My brother came in with a clatter. I thought, Here’s Jared. Please God, make her ask him about school.
“Now. For a lady, position is everything in life.” Without missing a beat she waved him away. “Not now, dear.”
Jared turned red and his face broke into pieces. He dropped his books and ran out before Mother saw him laughing, but I could hear the snorts exploding with every step as he pounded down the hall and out the door. I love my brother but I hated him, with his bright and shiny future spelled out in gold braid and boots polished to a shine. All the best boys from Porter go on to the Citadel. They are Charleston’s finest, who finish as commissioned officers and gentlemen, best boys for life.

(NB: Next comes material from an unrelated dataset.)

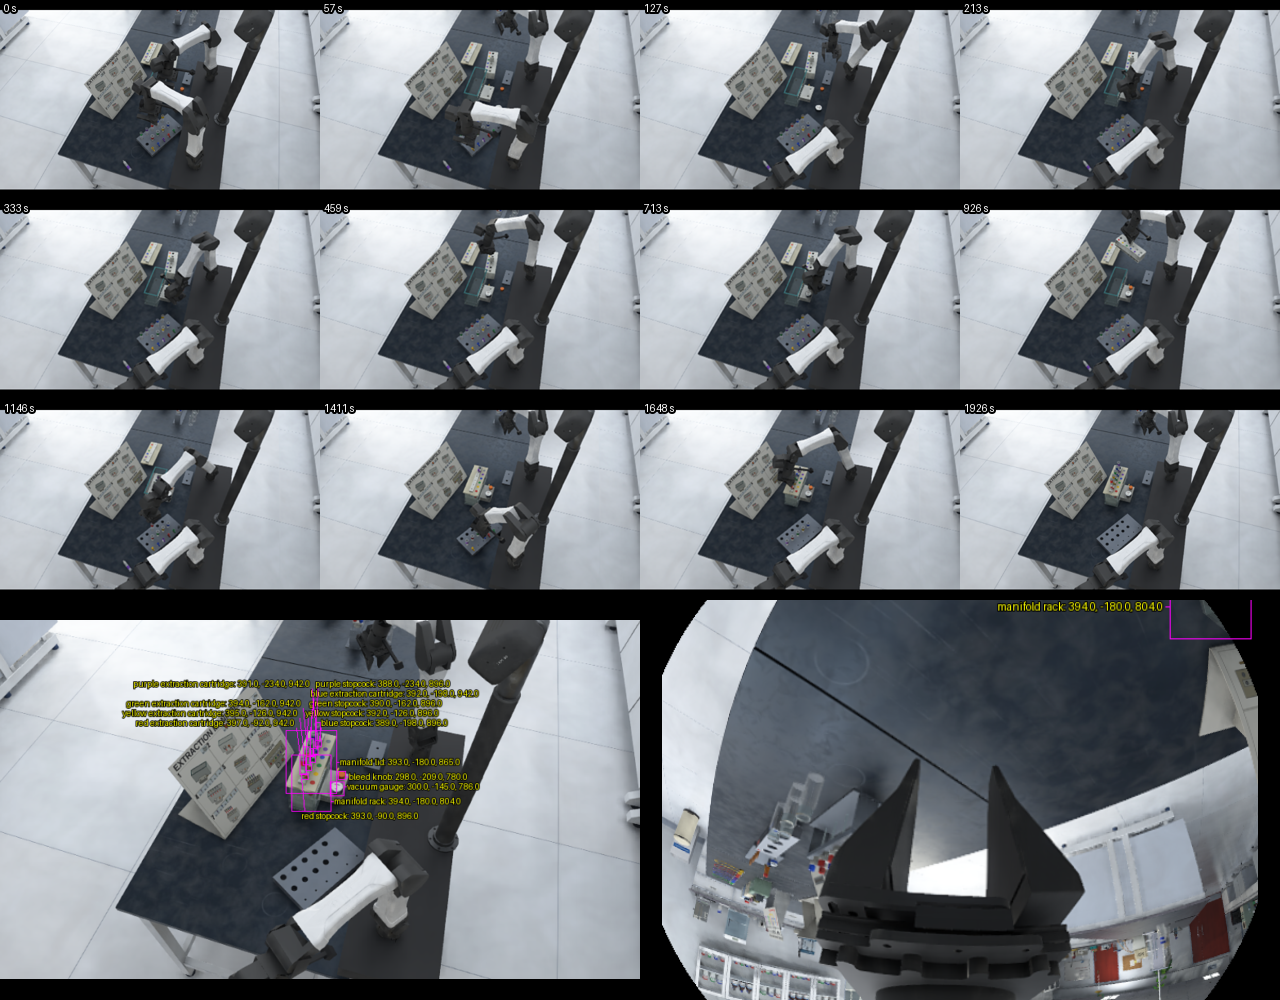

Best boys threw themselves on horses, bicycles. They ran and shouted, they got drunk and rowdy, they did bad things in the strangest places and walked away scot-free, but I was expected to do what ladies do.
Mother lectured as though their willful freedom was none of my concern, when all I wanted was … Whatever I thought I wanted went up in flames that day. Mother saw, and poured words on the fire until it went out. The coral necklace she gave me snapped off my neck just then. Beads rolled everywhere. I dropped to my knees as if to retrieve them. Like Jared, I didn’t want her to see my face.
Oh, she was furious. She wished she could stamp me down and make me go along on my belly to look for them, I heard it in her tone. She wanted to see me writhing across the carpet finding every single bead, but ladies don’t.
“Get up.” She stood over me, rigid with spite. I hated Mother, and Mother hated me. She rang for Margaret and made me watch as Margaret scrambled for the beads. “Look what you made poor Margaret do!”